What I would recommend is to first take a look at your market. Go to your local real estate investment association/ club meetings. Get to know investors who have already become millionaires through real estate. Find out what strategies they are currently utilizing. As with any business, you need to know find out exactly what it is that your "target market" wants. In your case, this means find out what investors want. Ask them what their criteria is for investing.

For instance, when you are in a flat market with little or no appreciation occuring, and existing home sales are very slow, you will find that veteran investors will be buying properties that are rentable and that cashflow every month. Now obviously the more equity in the property, the more attractive the deal will be to them, but that is sometimes a secondary factor to investors looking for positive cashflow.

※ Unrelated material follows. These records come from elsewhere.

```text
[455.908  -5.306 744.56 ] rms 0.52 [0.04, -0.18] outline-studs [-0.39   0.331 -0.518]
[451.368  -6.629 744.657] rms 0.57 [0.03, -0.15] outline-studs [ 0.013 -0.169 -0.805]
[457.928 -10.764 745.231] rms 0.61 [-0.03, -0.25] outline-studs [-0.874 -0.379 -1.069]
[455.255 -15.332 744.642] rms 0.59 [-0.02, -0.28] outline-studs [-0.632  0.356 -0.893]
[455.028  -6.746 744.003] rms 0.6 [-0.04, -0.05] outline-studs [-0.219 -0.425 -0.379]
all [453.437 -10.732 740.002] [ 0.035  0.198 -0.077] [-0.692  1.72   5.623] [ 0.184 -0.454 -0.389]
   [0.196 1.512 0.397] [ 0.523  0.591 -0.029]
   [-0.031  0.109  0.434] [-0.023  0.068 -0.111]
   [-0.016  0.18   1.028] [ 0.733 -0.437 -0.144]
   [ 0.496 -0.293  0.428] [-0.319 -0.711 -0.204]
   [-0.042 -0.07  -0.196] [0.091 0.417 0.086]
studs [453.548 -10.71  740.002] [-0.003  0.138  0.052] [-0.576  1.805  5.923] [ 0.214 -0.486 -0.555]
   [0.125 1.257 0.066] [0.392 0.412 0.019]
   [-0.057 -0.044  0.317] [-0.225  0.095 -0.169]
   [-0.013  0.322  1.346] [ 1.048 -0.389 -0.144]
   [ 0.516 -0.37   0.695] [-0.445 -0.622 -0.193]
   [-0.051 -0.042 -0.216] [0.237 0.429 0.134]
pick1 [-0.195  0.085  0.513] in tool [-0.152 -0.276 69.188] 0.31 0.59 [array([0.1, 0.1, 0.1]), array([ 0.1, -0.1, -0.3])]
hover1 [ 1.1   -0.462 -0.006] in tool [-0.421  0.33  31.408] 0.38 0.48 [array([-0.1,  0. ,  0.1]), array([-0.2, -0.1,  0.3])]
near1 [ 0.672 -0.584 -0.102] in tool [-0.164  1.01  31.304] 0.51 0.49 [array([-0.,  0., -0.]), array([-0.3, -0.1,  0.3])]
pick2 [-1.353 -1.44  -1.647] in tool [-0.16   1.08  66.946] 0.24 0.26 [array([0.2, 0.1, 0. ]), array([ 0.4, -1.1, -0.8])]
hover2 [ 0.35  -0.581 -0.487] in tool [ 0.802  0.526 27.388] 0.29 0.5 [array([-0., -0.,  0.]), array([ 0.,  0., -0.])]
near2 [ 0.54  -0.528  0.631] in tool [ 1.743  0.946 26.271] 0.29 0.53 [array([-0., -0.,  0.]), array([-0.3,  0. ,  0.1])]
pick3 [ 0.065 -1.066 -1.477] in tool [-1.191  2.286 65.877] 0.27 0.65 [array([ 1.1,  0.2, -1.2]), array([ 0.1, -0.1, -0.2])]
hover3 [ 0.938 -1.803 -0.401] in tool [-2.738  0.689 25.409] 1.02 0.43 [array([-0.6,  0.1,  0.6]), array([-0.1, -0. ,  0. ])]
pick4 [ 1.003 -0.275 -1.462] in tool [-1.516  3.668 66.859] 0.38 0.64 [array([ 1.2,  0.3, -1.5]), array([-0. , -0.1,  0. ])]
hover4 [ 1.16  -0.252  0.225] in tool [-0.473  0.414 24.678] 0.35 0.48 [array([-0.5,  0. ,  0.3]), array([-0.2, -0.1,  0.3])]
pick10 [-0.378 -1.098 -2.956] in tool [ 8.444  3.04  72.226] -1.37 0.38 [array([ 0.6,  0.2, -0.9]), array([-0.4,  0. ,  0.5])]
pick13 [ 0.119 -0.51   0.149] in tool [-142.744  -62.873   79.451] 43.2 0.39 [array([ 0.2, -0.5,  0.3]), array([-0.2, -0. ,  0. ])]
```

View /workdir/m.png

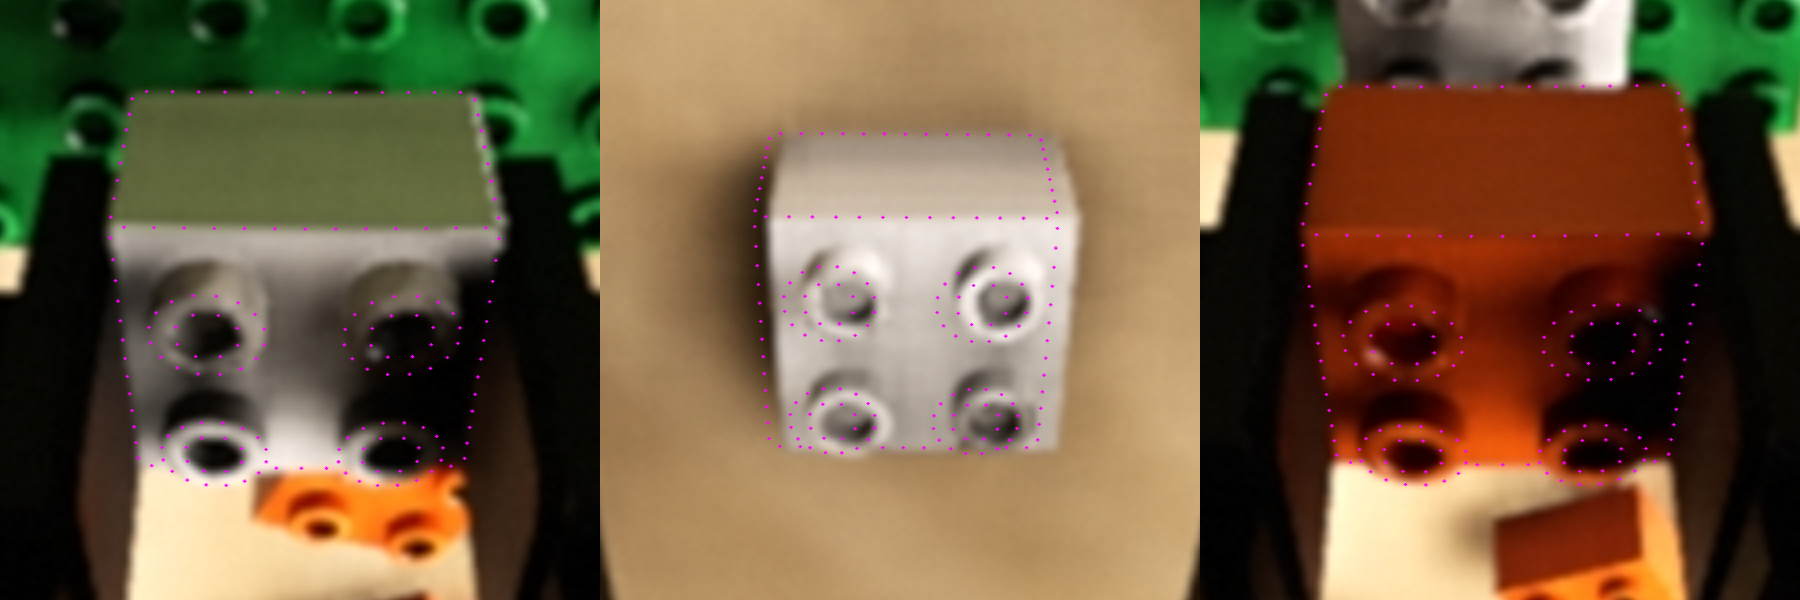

Once you determine what they are looking for, then you can create a gameplan. I would say that working on shortsales can be profitable, but keep in mind that only about 1 in 10 shortsale packages that you submit will actually become approved. This can be a daunting number to think about, but you want to be realistic at the start of your venture so you can know what to expect. The very successful investors that I know do utilize short sales as a PART of their real estate businesses, but they do not solely rely on it as the end-all strategy to millions. It will be good experience for you to submit short sale packages and become familiar with the process, but I think if you only work on short sales in the beginning of your career as an investor, you may become deterred at the lengthy and sometimes frustrating process of dealing with the banks loss mitigation departments.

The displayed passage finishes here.